Published: Aug 08 , 2019
Author: Stephen White

I was sorry to read of the demise of the Spudulike chain this week. They are another victim of overblown High Street rents which make life so difficult for retailer tenants of every description. I think with a bit of creative thinking there was a solution for Spudulike.

Started in Edinburgh in 1974 it had a simple and compelling rationale – if you fancied a baked potato for lunch, this was the go-to destination. Americans and Europeans were bemused by the concept; for them, baked potatoes are a side dish, not the main event.  But by the million we Brits enjoyed tuna and sweetcorn, beans and cheese and coronation chicken stuffed into sweet, soft potato flesh. With an average spend of only £6 or £7 per customer, it was cheap and nutritious, but the outlets needed thousands of diners every week just to pay the rent, and with High Street footfall decreasing the sums just didn’t add up.

Food trends are volatile and difficult to predict. 30 years ago the idea that restaurants just serving hummus and pitta bread, or tapas, or udon noodles could flourish in every High Street was barmy.  The local Chinese takeaway might have offered a delivery service, but who could have predicted the meteoric rise of Deliveroo and Uber Eats? But some trends up means other trends down, and Spudulike were one of the victims. They are of course in good company – Jamie Oliver’s restaurant chain folded earlier this year, and Prezzo and Café Rouge have closed many of their outlets.
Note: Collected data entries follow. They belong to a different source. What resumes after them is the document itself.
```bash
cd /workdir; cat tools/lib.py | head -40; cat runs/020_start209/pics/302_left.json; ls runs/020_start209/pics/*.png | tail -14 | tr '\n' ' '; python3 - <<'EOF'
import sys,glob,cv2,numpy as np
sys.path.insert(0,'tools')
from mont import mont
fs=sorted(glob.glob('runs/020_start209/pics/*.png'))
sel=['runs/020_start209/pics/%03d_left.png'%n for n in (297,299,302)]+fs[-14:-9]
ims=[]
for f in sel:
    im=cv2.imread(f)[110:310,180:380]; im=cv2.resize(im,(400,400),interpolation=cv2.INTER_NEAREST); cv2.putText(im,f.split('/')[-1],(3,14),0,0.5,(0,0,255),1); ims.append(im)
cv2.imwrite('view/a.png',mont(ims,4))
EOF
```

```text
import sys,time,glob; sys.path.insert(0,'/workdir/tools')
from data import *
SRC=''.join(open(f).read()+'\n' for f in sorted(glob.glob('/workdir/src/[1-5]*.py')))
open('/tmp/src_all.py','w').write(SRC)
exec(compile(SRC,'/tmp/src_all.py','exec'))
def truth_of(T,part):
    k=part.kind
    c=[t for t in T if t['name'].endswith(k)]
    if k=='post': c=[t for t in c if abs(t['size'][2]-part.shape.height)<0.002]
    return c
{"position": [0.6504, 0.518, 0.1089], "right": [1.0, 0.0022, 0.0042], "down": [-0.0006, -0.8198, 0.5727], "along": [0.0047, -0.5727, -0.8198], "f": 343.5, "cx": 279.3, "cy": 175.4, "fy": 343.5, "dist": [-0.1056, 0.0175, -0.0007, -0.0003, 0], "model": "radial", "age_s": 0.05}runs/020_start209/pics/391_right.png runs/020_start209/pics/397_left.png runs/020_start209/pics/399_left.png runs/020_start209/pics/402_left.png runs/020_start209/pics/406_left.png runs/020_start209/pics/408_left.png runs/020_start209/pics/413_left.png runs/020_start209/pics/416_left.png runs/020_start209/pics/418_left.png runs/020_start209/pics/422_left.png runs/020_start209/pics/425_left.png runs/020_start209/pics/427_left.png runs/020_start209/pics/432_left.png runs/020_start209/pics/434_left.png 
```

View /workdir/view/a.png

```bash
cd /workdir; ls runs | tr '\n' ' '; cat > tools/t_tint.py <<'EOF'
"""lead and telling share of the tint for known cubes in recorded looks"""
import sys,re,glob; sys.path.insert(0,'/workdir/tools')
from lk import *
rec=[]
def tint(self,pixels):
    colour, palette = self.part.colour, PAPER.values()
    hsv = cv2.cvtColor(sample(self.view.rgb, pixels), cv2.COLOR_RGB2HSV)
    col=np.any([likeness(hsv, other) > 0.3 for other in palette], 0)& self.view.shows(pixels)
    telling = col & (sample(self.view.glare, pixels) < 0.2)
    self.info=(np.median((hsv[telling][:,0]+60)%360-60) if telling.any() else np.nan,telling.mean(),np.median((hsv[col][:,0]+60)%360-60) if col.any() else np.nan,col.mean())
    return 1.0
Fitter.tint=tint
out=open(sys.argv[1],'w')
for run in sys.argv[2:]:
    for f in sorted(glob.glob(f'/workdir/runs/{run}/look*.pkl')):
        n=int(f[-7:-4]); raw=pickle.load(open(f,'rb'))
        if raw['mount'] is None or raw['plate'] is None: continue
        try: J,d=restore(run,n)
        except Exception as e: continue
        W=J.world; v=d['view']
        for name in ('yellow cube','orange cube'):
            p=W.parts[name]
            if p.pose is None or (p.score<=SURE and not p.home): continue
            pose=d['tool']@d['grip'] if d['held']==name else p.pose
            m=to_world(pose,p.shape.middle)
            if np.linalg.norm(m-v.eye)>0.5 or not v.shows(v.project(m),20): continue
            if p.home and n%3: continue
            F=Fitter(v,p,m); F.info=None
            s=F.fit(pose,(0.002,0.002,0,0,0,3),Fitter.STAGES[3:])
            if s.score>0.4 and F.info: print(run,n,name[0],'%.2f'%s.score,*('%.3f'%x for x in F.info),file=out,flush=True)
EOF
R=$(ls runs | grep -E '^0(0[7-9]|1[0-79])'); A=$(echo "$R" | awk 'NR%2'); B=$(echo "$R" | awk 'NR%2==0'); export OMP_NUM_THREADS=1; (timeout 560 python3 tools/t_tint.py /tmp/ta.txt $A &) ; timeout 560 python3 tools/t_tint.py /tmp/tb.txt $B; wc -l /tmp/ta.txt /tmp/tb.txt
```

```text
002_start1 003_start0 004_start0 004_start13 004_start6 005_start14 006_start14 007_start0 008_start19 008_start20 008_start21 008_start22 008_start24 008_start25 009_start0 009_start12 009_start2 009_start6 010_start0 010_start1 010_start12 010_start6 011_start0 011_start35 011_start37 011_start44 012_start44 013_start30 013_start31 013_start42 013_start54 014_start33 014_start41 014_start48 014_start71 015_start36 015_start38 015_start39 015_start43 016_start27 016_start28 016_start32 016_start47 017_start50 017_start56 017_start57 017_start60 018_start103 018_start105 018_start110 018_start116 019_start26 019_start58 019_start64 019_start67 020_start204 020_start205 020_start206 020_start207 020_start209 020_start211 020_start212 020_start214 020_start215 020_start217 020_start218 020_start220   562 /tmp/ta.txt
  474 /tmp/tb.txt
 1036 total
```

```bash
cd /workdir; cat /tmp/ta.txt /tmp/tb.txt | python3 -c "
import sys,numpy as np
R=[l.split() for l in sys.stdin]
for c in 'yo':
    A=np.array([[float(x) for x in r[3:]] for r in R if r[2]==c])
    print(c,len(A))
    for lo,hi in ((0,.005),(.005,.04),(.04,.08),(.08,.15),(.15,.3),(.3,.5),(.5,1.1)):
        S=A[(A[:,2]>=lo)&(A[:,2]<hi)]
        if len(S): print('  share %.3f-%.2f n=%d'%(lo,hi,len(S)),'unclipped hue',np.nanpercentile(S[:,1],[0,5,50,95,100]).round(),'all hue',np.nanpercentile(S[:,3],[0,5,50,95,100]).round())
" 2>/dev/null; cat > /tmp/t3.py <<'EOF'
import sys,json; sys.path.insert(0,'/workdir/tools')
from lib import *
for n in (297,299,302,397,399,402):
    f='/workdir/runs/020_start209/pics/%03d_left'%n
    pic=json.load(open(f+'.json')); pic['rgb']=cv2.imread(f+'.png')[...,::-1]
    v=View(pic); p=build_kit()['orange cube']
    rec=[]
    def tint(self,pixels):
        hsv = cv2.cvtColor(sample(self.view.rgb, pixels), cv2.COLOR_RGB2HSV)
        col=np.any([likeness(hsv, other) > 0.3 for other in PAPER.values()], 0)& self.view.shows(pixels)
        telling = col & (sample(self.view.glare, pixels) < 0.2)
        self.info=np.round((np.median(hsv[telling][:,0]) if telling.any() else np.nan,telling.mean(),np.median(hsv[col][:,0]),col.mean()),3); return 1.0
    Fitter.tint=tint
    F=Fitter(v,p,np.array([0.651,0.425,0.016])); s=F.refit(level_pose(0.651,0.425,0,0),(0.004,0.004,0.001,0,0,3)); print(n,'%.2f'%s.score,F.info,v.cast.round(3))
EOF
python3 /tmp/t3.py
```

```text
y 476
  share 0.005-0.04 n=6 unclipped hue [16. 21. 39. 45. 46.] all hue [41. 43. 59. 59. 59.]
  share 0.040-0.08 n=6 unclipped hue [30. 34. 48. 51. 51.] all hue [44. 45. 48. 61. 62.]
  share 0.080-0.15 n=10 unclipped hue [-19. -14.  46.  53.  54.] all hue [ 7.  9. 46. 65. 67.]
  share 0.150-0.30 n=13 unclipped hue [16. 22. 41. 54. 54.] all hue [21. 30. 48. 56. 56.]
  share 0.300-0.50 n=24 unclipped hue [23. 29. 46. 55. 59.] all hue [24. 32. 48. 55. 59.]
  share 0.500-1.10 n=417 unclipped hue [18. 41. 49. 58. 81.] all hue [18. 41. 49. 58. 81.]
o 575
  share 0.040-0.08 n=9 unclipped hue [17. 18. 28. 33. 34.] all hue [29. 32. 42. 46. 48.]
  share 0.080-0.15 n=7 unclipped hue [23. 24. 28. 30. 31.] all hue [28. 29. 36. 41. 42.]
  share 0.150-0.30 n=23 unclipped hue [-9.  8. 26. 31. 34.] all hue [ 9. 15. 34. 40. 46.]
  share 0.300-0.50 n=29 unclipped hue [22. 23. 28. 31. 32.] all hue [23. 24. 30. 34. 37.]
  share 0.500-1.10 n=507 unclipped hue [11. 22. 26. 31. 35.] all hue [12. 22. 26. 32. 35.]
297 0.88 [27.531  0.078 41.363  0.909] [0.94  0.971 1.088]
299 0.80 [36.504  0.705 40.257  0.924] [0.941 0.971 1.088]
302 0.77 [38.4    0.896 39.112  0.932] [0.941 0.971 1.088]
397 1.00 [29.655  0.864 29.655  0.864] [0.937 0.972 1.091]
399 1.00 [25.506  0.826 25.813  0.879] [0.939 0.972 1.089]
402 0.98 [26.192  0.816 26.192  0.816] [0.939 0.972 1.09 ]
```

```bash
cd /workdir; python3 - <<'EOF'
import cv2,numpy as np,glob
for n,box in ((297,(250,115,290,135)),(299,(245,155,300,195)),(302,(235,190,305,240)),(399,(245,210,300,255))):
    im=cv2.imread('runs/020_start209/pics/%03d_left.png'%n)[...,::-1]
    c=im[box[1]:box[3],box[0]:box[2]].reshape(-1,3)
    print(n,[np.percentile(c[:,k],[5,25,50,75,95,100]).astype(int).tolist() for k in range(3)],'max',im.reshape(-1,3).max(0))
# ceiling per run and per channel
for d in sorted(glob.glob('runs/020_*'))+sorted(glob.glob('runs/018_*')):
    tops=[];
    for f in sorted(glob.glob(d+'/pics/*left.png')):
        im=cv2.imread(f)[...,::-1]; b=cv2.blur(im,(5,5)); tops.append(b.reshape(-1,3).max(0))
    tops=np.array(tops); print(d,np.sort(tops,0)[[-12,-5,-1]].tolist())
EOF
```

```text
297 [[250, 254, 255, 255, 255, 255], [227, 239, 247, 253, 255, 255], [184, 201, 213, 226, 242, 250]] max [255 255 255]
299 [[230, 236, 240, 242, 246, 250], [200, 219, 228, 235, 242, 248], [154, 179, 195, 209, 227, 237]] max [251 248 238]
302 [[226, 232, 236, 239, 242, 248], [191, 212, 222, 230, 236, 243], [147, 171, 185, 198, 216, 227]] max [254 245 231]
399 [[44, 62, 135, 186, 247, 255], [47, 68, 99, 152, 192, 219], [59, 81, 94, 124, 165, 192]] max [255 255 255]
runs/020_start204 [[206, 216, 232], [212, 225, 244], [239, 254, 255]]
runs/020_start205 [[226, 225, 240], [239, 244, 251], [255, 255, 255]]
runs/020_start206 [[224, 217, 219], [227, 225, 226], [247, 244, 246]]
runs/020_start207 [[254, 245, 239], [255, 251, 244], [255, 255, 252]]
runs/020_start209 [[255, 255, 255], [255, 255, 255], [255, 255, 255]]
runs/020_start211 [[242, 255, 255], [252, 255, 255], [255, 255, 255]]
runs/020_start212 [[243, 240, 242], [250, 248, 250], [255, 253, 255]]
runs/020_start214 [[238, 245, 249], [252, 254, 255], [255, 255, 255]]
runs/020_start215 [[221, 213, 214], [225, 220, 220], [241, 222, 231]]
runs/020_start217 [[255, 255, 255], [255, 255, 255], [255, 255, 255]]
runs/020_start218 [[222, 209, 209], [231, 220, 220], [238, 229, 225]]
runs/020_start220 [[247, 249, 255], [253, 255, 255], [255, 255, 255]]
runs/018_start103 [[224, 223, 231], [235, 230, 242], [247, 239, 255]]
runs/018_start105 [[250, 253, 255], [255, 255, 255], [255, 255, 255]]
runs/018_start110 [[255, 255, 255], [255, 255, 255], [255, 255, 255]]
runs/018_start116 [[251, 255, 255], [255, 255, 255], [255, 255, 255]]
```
As well as the Spudulike failure, this week brought news that Domino’s Pizza are losing their CEO; the victim of a franchisee war and an inability to expand beyond the UK.

I wonder if Spudulike has folded just a few months too early. If fresh food imports will be a casualty of a no-deal Brexit (as has been widely predicted) then hummus, tapas (olives and chillies are recurring ingredients) and noodles might go into short supply, but the trusty old spud is homegrown and doesn’t need to be imported. The same goes for many of the topping ingredients - cheddar cheese, chicken, eggs and prawns – and the bits which are imported like tuna and beans all have long shelf-lives and can be stockpiled.

So if I was a senior Spuduliker I would have approached the landlords and sold the concept of jam tomorrow in exchange for mercy today. A few months rent-free now followed by a gradual return to normal rents as the post-Brexit food shortages bite, and baked potato sales go up.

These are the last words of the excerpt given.